今日は、二十四節季の啓蟄、と聞きました。冬篭りしていた虫たちが、地中から首を出す日とか。大地の温度が、それだけ高くなる、ということでしょう。陽射しも明るさを増し、温かさを感じさせられます。と言ってもそれは、昔の日本国の主要地域のことではないでしょうか。恐らく、京都を中心にした近畿を想定して、考えたことでしょう。域外の南や北の地域は、それとは違う暦で、季節は動いている感じです。

とりわけ沖縄・北海道は、琉球・蝦夷と呼ばれ、大和朝廷の支配圏外でした。それほど違っていた、ということでしょう。桜前線の移動を見るようになると、良く分かります。沖縄の緋寒桜は、とっくに咲いているはずです。伊豆の河津桜も咲いています。北海道は雪です。二十四節季は、当てはまりません。

日本列島の細長いことが感じられます。鹿児島から青森まで、本州を新幹線が一本につなぎました。お急ぎの方は飛行機、そうでない、ゆっくり旅行を楽しみたい方は新幹線、または夜行急行、ブルートレインをどうぞ、となるのでしょうか。それでも、随分早いものだ、と感じます。

大阪・東京間を特急つばめ・はとが、8時間半で走っていた時代と比較しています。特急列車に乗った人も減って行くことでしょう。同区間を2時間半で走る、と聞いて、びっくりするのが普通でしょう。奇跡的なことです。それを聞いて、見て、びっくりしない人がいたらもっとびっくりします。これまた奇跡です。

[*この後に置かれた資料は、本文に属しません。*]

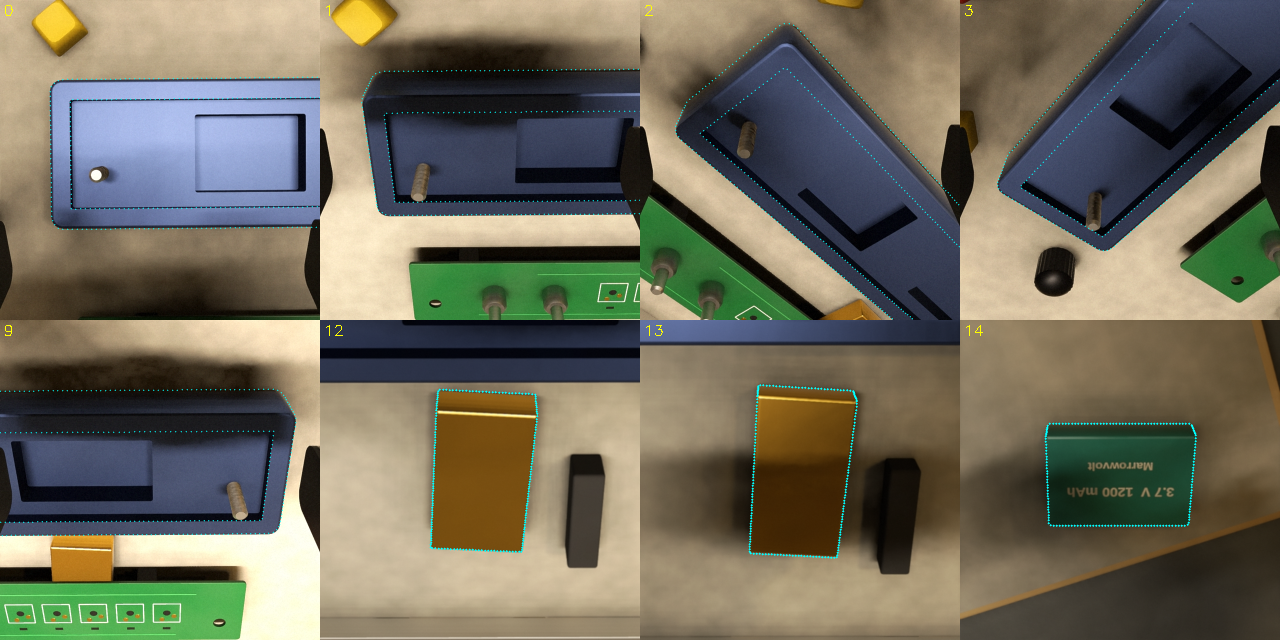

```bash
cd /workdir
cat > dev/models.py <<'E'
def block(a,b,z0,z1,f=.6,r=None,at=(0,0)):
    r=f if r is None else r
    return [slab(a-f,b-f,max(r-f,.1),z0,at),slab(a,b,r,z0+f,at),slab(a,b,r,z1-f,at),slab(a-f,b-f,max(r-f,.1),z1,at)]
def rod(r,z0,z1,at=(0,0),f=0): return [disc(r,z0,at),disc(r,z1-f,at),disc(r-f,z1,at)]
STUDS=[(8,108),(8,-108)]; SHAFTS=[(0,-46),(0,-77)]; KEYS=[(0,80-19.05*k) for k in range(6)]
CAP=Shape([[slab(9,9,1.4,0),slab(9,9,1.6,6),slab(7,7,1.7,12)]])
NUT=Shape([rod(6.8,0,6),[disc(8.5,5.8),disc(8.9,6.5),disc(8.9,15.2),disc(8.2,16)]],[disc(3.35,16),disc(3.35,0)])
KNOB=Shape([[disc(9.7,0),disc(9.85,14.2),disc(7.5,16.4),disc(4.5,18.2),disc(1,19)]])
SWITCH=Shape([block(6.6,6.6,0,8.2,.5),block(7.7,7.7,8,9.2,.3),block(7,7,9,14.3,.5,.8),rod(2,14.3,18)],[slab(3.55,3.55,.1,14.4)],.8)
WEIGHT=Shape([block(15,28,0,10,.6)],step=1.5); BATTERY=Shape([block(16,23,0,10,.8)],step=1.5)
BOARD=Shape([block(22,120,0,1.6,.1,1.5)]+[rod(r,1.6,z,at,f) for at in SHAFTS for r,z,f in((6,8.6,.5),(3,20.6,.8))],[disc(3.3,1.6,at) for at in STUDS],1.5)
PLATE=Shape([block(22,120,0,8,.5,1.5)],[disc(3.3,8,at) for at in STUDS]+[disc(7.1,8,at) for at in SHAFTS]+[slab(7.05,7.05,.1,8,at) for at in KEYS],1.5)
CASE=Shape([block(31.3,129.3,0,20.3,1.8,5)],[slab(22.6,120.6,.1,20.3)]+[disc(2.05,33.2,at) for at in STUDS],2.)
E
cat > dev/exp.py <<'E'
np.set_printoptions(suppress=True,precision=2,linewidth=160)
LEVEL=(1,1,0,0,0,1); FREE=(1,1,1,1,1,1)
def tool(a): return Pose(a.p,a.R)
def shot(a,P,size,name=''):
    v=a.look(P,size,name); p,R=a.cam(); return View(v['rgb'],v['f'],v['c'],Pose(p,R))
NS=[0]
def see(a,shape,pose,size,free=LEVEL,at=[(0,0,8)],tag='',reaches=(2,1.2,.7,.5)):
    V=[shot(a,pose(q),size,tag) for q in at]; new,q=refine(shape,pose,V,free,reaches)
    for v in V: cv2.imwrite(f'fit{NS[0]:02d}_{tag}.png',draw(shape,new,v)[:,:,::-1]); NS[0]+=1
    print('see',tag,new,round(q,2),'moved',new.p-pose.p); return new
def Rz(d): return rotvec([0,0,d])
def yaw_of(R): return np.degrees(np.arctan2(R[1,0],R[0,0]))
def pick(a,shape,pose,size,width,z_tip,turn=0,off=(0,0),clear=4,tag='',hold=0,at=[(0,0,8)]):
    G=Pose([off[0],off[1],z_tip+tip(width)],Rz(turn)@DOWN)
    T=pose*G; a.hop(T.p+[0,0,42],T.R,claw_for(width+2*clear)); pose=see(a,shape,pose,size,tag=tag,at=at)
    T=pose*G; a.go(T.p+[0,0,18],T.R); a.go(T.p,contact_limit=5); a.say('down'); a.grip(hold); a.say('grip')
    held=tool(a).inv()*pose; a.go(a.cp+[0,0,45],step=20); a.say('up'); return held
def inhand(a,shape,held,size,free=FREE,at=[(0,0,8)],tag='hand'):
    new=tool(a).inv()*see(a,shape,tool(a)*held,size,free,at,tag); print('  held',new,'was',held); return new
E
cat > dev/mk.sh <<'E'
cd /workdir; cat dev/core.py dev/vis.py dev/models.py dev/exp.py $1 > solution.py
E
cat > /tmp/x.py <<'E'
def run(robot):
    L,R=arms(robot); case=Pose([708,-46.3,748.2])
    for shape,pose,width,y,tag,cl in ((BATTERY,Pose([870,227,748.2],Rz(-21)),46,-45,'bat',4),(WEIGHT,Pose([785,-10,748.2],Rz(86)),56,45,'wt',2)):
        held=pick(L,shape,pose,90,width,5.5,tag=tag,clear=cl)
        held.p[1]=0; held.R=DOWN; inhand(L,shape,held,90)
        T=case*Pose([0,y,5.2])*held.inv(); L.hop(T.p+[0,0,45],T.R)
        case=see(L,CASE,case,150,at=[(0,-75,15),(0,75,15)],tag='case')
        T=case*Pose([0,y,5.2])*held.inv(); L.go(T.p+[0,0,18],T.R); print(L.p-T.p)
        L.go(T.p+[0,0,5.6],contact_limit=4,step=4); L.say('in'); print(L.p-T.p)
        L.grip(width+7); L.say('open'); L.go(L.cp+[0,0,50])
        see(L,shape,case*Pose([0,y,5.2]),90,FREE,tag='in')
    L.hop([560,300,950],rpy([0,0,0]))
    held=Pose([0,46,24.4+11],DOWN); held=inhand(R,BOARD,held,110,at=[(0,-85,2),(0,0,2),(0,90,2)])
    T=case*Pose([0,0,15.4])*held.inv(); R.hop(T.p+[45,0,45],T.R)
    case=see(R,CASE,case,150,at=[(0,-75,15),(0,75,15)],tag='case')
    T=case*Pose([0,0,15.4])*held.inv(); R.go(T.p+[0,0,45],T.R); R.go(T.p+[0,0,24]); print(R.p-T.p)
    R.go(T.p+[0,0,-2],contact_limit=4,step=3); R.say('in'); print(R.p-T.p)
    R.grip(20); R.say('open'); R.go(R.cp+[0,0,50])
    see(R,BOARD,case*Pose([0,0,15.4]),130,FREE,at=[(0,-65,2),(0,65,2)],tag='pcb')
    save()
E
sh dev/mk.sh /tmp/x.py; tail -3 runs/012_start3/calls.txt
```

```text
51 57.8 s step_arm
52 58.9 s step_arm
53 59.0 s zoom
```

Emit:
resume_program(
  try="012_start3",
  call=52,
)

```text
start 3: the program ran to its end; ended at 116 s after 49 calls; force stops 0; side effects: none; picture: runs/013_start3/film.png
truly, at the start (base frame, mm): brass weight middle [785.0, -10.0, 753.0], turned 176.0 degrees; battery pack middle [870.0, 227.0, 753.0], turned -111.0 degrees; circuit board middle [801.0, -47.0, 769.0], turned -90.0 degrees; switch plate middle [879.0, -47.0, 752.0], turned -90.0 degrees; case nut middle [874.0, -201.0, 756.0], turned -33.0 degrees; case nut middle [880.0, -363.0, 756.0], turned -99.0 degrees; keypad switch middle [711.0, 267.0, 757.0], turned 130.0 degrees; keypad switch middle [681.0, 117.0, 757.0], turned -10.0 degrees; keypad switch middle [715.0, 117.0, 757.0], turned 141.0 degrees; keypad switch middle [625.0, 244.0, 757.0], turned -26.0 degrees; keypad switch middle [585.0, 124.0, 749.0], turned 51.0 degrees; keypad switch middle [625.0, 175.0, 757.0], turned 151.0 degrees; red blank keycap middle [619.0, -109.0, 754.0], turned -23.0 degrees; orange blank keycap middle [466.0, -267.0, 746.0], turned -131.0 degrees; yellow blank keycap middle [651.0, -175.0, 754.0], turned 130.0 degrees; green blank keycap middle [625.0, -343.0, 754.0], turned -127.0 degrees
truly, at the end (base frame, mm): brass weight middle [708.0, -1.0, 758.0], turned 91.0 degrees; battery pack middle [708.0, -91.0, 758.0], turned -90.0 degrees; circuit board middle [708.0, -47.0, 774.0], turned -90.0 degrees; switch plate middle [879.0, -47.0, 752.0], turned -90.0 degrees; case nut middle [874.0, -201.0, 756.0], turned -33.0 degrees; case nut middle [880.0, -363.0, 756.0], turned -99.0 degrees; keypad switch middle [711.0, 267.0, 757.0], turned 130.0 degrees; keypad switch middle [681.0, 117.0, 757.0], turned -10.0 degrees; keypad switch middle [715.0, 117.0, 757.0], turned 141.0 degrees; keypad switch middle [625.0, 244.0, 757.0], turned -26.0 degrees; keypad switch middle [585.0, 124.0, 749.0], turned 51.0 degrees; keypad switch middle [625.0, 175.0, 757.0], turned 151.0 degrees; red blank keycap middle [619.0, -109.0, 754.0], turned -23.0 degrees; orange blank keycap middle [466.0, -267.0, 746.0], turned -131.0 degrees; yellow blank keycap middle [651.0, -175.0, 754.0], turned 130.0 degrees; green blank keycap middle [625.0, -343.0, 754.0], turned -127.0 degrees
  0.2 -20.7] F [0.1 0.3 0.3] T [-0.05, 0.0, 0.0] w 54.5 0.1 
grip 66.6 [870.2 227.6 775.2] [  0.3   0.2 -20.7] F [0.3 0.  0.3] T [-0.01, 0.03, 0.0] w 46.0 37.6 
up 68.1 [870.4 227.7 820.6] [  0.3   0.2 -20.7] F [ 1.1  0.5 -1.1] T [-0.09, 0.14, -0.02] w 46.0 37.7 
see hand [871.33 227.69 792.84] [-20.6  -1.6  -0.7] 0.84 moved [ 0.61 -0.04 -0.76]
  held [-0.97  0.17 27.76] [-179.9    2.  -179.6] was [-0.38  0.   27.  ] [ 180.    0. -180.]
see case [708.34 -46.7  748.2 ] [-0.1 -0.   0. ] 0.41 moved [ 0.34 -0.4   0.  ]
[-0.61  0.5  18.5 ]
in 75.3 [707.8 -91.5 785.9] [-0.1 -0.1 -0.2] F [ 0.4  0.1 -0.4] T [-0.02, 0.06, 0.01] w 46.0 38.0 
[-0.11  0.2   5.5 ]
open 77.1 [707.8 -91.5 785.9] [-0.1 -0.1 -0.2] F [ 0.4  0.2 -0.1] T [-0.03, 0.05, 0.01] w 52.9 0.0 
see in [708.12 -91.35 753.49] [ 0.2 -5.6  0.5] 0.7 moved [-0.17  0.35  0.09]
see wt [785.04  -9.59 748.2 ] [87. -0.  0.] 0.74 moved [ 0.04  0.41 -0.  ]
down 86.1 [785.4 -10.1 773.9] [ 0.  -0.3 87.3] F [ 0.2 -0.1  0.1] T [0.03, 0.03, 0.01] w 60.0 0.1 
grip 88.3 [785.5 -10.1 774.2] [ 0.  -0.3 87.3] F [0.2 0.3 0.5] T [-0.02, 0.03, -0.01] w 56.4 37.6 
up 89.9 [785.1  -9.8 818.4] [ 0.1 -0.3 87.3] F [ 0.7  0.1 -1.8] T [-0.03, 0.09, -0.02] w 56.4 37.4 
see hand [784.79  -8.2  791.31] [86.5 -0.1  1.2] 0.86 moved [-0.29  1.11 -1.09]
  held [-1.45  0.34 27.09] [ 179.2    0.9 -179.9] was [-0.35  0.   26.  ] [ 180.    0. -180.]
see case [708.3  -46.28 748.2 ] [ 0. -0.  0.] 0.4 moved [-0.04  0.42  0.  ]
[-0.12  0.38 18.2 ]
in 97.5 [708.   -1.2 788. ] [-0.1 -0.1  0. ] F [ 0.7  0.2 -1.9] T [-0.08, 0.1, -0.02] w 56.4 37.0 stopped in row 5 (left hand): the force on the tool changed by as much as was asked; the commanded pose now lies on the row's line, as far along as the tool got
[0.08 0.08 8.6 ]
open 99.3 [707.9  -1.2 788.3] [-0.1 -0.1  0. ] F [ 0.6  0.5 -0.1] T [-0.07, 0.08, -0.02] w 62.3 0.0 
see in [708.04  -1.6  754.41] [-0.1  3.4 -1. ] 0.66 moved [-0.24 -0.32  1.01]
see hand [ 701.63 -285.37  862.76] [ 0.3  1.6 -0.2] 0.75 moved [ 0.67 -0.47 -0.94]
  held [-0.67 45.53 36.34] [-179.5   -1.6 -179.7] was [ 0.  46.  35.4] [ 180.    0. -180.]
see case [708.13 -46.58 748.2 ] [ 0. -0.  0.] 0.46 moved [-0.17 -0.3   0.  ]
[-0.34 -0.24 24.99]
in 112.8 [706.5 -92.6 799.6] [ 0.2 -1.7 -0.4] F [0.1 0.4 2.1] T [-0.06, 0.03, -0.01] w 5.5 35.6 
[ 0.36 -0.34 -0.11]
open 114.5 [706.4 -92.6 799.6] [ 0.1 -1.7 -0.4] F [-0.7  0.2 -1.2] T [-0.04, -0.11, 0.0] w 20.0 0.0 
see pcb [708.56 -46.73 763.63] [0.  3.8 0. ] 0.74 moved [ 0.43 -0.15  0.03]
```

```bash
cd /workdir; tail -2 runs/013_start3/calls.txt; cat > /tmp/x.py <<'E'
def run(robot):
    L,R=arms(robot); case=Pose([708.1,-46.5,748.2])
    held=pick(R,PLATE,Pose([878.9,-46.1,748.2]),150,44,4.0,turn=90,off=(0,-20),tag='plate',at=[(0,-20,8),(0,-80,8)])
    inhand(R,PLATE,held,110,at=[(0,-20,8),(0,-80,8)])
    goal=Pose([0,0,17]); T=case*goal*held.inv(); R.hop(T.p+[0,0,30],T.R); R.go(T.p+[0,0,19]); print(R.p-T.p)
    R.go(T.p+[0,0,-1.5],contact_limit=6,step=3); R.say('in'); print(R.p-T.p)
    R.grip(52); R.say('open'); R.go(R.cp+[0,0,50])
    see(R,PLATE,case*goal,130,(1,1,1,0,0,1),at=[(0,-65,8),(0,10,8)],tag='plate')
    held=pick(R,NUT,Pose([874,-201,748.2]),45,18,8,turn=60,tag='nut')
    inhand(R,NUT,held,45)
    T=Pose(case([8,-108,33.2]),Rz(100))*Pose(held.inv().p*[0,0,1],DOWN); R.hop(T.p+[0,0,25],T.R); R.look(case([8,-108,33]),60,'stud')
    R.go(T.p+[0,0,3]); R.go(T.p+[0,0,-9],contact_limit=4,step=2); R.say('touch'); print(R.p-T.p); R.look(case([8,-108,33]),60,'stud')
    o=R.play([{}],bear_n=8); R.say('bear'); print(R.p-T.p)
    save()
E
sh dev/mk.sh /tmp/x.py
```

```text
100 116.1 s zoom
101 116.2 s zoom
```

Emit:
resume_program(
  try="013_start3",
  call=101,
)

前回は、主イエスの癒やしの記事を読みました。癒しといえば奇跡の出来事です。
本日は、《奇跡を行うキリスト》が、主題とされています。主イエスには数多くの奇跡があります。当然、癒しとは係わりのない奇跡もあります。先ほど、幼少科で子供たちに話した事ですが、たくさんの魚がとれたことも一つの奇跡です。嵐を鎮めることも奇跡です。
旧約以来、奇跡がたくさん書き記されてきました。それを現代の科学知識に適合させて、信じる、という人もいます。合理化です。私は、その立場をとりません。イエスがなさったことだ、人間に出来ないことも、イエスは何でもお出来になる、と信じています。
 学生時代、軽井沢で、東京教区CS教師研修会があり、出席しました。主題は、『奇跡』。
講師の東方信吉牧師は、質問に答える形で、「奇跡は、イエスだからお出来になる。私は、それを信じます」と言われました。ほぼ半世紀が経ちました。大事に記憶しています。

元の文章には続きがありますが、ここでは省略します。